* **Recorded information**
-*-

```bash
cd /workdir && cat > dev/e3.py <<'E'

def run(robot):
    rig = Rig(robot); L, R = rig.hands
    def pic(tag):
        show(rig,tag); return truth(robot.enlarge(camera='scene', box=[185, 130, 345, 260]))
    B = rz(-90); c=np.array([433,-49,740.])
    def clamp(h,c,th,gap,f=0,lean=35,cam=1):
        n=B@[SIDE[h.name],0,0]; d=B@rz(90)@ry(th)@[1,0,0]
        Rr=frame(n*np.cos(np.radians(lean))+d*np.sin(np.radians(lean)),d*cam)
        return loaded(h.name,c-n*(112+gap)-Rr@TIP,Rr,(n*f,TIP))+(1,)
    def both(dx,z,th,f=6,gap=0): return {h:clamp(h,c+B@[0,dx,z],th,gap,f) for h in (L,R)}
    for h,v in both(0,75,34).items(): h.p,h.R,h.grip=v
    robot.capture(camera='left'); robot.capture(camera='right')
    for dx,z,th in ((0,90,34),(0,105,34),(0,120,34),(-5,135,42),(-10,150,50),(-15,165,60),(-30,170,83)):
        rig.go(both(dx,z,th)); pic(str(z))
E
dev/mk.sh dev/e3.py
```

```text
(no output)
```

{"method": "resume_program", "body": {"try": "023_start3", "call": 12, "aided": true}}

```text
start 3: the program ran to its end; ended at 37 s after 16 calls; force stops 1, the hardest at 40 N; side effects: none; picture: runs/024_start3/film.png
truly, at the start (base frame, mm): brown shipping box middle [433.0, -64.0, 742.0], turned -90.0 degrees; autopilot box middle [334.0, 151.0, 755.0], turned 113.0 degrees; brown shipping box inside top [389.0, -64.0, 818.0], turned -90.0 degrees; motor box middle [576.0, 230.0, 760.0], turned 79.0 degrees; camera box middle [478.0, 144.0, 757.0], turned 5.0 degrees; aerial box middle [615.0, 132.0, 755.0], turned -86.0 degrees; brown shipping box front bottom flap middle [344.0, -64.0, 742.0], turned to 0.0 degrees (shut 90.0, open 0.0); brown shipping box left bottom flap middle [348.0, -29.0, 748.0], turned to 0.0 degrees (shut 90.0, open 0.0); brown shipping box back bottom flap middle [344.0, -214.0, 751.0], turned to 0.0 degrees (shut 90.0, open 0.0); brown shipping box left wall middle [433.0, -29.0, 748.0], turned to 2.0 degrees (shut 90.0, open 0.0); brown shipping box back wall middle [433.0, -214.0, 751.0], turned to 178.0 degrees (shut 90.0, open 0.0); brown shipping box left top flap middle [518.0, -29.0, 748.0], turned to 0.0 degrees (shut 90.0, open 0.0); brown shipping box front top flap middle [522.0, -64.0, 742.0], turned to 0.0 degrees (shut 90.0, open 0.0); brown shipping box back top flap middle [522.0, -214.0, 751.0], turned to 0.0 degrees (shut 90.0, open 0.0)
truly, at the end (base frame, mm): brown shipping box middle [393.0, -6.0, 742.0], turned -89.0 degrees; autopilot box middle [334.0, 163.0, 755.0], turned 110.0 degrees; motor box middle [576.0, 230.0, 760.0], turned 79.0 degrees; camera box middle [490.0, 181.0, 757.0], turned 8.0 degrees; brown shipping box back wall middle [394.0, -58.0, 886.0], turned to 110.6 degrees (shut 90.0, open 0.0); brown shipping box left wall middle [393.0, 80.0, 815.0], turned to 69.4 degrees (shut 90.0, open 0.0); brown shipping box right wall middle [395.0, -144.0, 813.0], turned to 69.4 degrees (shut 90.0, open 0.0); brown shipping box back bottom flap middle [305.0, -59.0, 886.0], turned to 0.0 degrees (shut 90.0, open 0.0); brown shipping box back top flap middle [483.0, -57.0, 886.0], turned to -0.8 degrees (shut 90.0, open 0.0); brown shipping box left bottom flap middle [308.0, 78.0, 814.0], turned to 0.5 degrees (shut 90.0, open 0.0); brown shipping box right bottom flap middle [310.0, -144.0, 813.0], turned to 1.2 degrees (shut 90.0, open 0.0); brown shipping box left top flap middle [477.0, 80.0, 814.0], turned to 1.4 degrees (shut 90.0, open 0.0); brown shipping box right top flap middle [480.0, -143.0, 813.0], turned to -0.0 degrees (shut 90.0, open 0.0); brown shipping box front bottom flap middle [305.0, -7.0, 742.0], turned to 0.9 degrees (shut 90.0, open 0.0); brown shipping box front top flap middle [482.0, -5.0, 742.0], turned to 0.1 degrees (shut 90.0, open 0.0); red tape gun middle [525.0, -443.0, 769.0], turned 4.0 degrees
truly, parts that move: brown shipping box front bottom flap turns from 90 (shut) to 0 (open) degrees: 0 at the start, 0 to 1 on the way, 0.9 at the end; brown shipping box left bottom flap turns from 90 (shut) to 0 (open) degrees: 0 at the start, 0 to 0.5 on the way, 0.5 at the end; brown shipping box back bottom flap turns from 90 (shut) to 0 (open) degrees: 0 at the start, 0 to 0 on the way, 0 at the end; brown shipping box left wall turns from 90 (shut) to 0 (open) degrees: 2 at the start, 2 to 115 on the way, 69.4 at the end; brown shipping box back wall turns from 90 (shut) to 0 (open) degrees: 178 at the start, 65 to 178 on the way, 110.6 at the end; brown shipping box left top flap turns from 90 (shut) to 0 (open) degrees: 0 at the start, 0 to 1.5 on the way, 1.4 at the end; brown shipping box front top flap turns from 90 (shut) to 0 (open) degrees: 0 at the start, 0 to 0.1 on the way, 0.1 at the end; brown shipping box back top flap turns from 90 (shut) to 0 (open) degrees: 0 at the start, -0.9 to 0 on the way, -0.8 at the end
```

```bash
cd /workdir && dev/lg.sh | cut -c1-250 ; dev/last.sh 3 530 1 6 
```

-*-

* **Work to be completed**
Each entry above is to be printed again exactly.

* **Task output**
```bash
cd /workdir && cat > dev/e3.py <<'E'

def run(robot):
    rig = Rig(robot); L, R = rig.hands
    def pic(tag):
        show(rig,tag); return truth(robot.enlarge(camera='scene', box=[185, 130, 345, 260]))
    B = rz(-90); c=np.array([433,-49,740.])
    def clamp(h,c,th,gap,f=0,lean=35,cam=1):
        n=B@[SIDE[h.name],0,0]; d=B@rz(90)@ry(th)@[1,0,0]
        Rr=frame(n*np.cos(np.radians(lean))+d*np.sin(np.radians(lean)),d*cam)
        return loaded(h.name,c-n*(112+gap)-Rr@TIP,Rr,(n*f,TIP))+(1,)
    def both(dx,z,th,f=6,gap=0): return {h:clamp(h,c+B@[0,dx,z],th,gap,f) for h in (L,R)}
    for h,v in both(0,75,34).items(): h.p,h.R,h.grip=v
    robot.capture(camera='left'); robot.capture(camera='right')
    for dx,z,th in ((0,90,34),(0,105,34),(0,120,34),(-5,135,42),(-10,150,50),(-15,165,60),(-30,170,83)):
        rig.go(both(dx,z,th)); pic(str(z))
E
dev/mk.sh dev/e3.py
```

```text
(no output)
```

{"method": "resume_program", "body": {"try": "023_start3", "call": 12, "aided": true}}

```text
start 3: the program ran to its end; ended at 37 s after 16 calls; force stops 1, the hardest at 40 N; side effects: none; picture: runs/024_start3/film.png
truly, at the start (base frame, mm): brown shipping box middle [433.0, -64.0, 742.0], turned -90.0 degrees; autopilot box middle [334.0, 151.0, 755.0], turned 113.0 degrees; brown shipping box inside top [389.0, -64.0, 818.0], turned -90.0 degrees; motor box middle [576.0, 230.0, 760.0], turned 79.0 degrees; camera box middle [478.0, 144.0, 757.0], turned 5.0 degrees; aerial box middle [615.0, 132.0, 755.0], turned -86.0 degrees; brown shipping box front bottom flap middle [344.0, -64.0, 742.0], turned to 0.0 degrees (shut 90.0, open 0.0); brown shipping box left bottom flap middle [348.0, -29.0, 748.0], turned to 0.0 degrees (shut 90.0, open 0.0); brown shipping box back bottom flap middle [344.0, -214.0, 751.0], turned to 0.0 degrees (shut 90.0, open 0.0); brown shipping box left wall middle [433.0, -29.0, 748.0], turned to 2.0 degrees (shut 90.0, open 0.0); brown shipping box back wall middle [433.0, -214.0, 751.0], turned to 178.0 degrees (shut 90.0, open 0.0); brown shipping box left top flap middle [518.0, -29.0, 748.0], turned to 0.0 degrees (shut 90.0, open 0.0); brown shipping box front top flap middle [522.0, -64.0, 742.0], turned to 0.0 degrees (shut 90.0, open 0.0); brown shipping box back top flap middle [522.0, -214.0, 751.0], turned to 0.0 degrees (shut 90.0, open 0.0)
truly, at the end (base frame, mm): brown shipping box middle [393.0, -6.0, 742.0], turned -89.0 degrees; autopilot box middle [334.0, 163.0, 755.0], turned 110.0 degrees; motor box middle [576.0, 230.0, 760.0], turned 79.0 degrees; camera box middle [490.0, 181.0, 757.0], turned 8.0 degrees; brown shipping box back wall middle [394.0, -58.0, 886.0], turned to 110.6 degrees (shut 90.0, open 0.0); brown shipping box left wall middle [393.0, 80.0, 815.0], turned to 69.4 degrees (shut 90.0, open 0.0); brown shipping box right wall middle [395.0, -144.0, 813.0], turned to 69.4 degrees (shut 90.0, open 0.0); brown shipping box back bottom flap middle [305.0, -59.0, 886.0], turned to 0.0 degrees (shut 90.0, open 0.0); brown shipping box back top flap middle [483.0, -57.0, 886.0], turned to -0.8 degrees (shut 90.0, open 0.0); brown shipping box left bottom flap middle [308.0, 78.0, 814.0], turned to 0.5 degrees (shut 90.0, open 0.0); brown shipping box right bottom flap middle [310.0, -144.0, 813.0], turned to 1.2 degrees (shut 90.0, open 0.0); brown shipping box left top flap middle [477.0, 80.0, 814.0], turned to 1.4 degrees (shut 90.0, open 0.0); brown shipping box right top flap middle [480.0, -143.0, 813.0], turned to -0.0 degrees (shut 90.0, open 0.0); brown shipping box front bottom flap middle [305.0, -7.0, 742.0], turned to 0.9 degrees (shut 90.0, open 0.0); brown shipping box front top flap middle [482.0, -5.0, 742.0], turned to 0.1 degrees (shut 90.0, open 0.0); red tape gun middle [525.0, -443.0, 769.0], turned 4.0 degrees
truly, parts that move: brown shipping box front bottom flap turns from 90 (shut) to 0 (open) degrees: 0 at the start, 0 to 1 on the way, 0.9 at the end; brown shipping box left bottom flap turns from 90 (shut) to 0 (open) degrees: 0 at the start, 0 to 0.5 on the way, 0.5 at the end; brown shipping box back bottom flap turns from 90 (shut) to 0 (open) degrees: 0 at the start, 0 to 0 on the way, 0 at the end; brown shipping box left wall turns from 90 (shut) to 0 (open) degrees: 2 at the start, 2 to 115 on the way, 69.4 at the end; brown shipping box back wall turns from 90 (shut) to 0 (open) degrees: 178 at the start, 65 to 178 on the way, 110.6 at the end; brown shipping box left top flap turns from 90 (shut) to 0 (open) degrees: 0 at the start, 0 to 1.5 on the way, 1.4 at the end; brown shipping box front top flap turns from 90 (shut) to 0 (open) degrees: 0 at the start, 0 to 0.1 on the way, 0.1 at the end; brown shipping box back top flap turns from 90 (shut) to 0 (open) degrees: 0 at the start, -0.9 to 0 on the way, -0.8 at the end
```

```bash
cd /workdir && dev/lg.sh | cut -c1-250 ; dev/last.sh 3 530 1 6 
```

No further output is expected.